Lá no fundo, um novo tipo de arma ganha vida com um zumbido silencioso.
Tóquio acaba de dar um passo ousado no mar: armou um navio de ensaios com um potente laser de combate concebido para queimar drones e munições que se aproximam, enquanto potências rivais - incluindo a China - se apressam a acompanhar tecnologias que a França já integrou nos seus sistemas de defesa mais classificados.
Um navio de 6.000 toneladas com um feixe silencioso
O navio em causa é o JS Asuka, um navio japonês de testes com cerca de 6.300 toneladas, que agora aloja uma arma laser de 100 quilowatts. Por fora, nada grita “superarma de ficção científica”. O segredo está em dois contentores de transporte blindados, aparafusados ao convés.
Os engenheiros encheram cada contentor com bastidores de eletrónica, unidades de arrefecimento e dez lasers de fibra classificados em 10 kW cada. Combinados, geram um único feixe coerente suficientemente potente para cortar metal à distância e incendiar alvos aéreos em poucos segundos.
O laser do Asuka converte energia elétrica diretamente num feixe capaz de destruir um drone pelo preço de algumas centenas de euros.
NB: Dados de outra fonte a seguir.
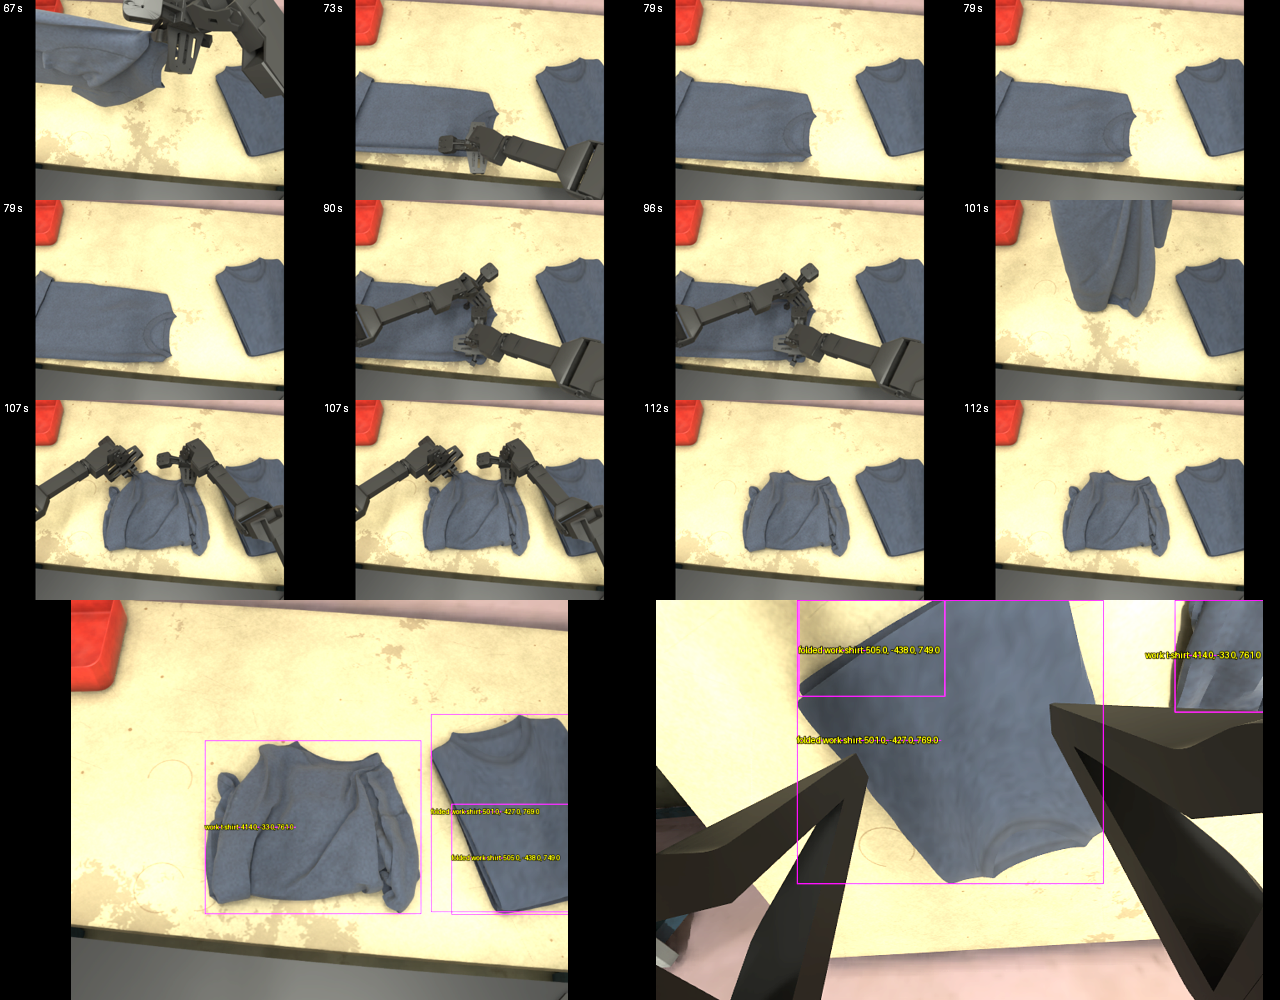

O sistema utiliza lasers de fibra dopados com elementos de terras raras, uma tecnologia que o Japão tem vindo a desenvolver há anos na sua indústria civil. Esse know-how comercial está agora a ser reaproveitado para a defesa da linha da frente, levando o país de experiências de laboratório para uma arma que pode ser apontada, disparada e “recarregada” quase instantaneamente.
Ensaios no mar com um calendário apertado
A agência japonesa de tecnologia de defesa, a ATLA, está a tratar o Asuka como um laboratório flutuante. O roteiro mostra a rapidez com que o programa acelerou:
| Marco | Data | O que mudou |
|---|---|---|
| Entrega do protótipo | Fevereiro de 2023 | A Kawasaki Heavy Industries entrega à ATLA um laser de 100 kW baseado em terra |
| Chegada ao JS Asuka | 2 de dezembro de 2025 | Módulos laser instalados em dois contentores blindados de 12 m |
| Ensaios no mar (planeados) | A partir de 27 de fevereiro de 2026 | Disparos reais contra drones e munições-alvo em mar aberto |
Os primeiros testes em terra já mostraram que a arma conseguia seguir e destruir pequenos drones e projéteis que se aproximam. O verdadeiro desafio começa no mar, onde o navio está constantemente a cabecear e a adornar, a maresia paira no ar e a visibilidade muda de minuto a minuto.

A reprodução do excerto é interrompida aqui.